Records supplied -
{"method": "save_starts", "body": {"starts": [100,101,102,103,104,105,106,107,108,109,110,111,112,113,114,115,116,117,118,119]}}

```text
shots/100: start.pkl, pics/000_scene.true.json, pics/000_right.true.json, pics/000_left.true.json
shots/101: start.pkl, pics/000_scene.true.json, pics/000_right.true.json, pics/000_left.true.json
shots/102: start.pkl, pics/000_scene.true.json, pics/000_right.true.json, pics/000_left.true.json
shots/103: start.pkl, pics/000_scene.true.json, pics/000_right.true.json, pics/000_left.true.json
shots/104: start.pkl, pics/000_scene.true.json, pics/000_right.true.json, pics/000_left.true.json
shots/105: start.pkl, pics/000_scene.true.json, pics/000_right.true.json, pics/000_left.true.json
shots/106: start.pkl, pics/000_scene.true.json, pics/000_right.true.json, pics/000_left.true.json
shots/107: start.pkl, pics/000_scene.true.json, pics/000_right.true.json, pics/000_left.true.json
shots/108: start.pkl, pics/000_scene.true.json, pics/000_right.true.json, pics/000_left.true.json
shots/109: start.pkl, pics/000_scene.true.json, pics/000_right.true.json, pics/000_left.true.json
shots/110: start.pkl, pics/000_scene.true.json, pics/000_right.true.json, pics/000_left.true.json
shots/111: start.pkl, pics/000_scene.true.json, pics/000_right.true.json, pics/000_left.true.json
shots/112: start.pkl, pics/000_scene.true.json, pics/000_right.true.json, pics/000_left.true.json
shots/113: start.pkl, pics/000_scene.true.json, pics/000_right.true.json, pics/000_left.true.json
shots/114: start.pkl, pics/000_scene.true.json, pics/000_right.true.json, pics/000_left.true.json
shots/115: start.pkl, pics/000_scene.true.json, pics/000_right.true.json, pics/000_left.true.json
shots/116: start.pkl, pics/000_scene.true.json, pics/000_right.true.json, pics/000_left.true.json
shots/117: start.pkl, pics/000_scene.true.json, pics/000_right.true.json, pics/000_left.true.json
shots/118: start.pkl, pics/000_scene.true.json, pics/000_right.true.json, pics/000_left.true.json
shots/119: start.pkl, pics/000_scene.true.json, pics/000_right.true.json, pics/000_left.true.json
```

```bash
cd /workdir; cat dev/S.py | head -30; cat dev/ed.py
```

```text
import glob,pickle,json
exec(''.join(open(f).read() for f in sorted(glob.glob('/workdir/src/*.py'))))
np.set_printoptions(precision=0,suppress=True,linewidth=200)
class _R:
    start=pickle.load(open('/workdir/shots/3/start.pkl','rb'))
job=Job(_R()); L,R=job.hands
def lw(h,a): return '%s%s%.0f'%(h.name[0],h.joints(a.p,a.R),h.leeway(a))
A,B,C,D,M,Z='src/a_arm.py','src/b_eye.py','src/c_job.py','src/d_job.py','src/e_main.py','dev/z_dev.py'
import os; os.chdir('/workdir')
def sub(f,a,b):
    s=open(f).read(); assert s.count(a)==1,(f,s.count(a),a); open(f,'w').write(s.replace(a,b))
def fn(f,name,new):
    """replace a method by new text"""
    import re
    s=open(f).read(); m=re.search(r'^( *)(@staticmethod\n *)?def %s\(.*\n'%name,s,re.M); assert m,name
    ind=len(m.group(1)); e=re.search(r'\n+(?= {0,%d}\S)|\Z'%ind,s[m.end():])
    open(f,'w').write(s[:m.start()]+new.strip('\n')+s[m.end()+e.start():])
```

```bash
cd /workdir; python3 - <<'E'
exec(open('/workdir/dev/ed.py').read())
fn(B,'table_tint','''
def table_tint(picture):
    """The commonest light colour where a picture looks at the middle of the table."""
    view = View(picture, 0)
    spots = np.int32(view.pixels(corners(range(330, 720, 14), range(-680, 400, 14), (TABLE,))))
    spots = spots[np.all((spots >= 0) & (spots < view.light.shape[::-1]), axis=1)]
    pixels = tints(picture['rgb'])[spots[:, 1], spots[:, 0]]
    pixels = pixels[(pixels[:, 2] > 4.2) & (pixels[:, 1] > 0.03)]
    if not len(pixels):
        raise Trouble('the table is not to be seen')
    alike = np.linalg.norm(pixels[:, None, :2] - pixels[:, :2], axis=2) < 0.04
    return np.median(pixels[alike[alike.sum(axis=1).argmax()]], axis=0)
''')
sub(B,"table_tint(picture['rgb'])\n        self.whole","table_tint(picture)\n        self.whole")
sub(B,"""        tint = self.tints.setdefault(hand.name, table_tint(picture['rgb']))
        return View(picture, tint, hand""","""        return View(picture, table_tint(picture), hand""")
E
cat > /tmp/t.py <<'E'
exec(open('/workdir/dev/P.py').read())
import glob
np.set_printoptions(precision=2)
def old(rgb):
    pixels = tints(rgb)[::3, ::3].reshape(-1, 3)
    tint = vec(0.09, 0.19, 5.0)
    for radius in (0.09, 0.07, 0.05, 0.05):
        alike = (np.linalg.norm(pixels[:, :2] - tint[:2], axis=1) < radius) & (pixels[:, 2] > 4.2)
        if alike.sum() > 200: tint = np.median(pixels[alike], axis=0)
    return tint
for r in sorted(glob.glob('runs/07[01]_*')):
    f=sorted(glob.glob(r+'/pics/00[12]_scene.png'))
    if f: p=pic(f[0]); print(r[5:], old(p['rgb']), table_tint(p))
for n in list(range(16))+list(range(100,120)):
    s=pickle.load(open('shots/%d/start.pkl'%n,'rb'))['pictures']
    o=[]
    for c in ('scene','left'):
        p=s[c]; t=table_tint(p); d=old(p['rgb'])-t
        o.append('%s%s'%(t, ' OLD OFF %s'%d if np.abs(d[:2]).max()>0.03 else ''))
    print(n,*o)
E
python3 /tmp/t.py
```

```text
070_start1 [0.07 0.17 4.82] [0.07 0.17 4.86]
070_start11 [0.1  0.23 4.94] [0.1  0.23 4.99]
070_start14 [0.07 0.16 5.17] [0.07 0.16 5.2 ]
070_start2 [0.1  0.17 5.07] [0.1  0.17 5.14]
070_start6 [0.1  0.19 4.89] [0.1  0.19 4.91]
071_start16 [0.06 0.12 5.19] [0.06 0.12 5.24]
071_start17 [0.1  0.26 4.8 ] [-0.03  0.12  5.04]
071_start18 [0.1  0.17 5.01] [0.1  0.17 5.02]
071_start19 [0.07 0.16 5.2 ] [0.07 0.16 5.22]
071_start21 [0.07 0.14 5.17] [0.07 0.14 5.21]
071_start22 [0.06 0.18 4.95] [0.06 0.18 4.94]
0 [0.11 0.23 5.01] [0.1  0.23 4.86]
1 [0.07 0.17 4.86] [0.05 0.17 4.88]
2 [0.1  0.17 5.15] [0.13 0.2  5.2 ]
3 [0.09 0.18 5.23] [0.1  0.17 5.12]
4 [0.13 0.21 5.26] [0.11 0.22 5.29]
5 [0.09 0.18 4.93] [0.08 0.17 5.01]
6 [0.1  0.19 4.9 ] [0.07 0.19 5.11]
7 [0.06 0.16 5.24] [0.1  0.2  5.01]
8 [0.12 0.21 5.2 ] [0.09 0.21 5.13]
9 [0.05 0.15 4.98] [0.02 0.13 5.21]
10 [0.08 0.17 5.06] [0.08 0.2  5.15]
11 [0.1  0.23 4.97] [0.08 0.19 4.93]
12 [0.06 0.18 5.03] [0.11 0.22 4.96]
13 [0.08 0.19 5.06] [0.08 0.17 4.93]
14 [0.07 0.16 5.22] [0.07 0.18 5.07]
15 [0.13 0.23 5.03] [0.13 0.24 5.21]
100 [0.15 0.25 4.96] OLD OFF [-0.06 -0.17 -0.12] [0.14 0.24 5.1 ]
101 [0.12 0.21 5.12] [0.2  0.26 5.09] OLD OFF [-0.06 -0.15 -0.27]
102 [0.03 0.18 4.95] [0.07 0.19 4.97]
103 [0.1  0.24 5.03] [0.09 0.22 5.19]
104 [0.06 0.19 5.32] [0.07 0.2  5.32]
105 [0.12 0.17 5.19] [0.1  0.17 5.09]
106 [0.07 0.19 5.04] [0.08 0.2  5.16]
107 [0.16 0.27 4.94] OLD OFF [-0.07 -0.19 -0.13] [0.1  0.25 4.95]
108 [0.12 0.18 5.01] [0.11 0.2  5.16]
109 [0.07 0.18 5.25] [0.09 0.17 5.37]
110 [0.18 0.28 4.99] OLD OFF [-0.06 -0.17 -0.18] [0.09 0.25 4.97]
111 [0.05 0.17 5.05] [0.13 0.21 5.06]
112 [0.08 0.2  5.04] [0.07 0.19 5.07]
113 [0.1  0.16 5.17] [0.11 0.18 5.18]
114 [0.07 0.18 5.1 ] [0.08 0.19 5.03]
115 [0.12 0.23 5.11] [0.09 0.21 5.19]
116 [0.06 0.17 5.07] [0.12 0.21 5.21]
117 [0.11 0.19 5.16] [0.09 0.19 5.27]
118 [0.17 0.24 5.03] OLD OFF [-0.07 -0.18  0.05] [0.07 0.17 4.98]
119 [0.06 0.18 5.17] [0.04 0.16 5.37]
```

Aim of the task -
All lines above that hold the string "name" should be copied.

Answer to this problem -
def lw(h,a): return '%s%s%.0f'%(h.name[0],h.joints(a.p,a.R),h.leeway(a))
def fn(f,name,new):
    s=open(f).read(); m=re.search(r'^( *)(@staticmethod\n *)?def %s\(.*\n'%name,s,re.M); assert m,name
sub(B,"""        tint = self.tints.setdefault(hand.name, table_tint(picture['rgb']))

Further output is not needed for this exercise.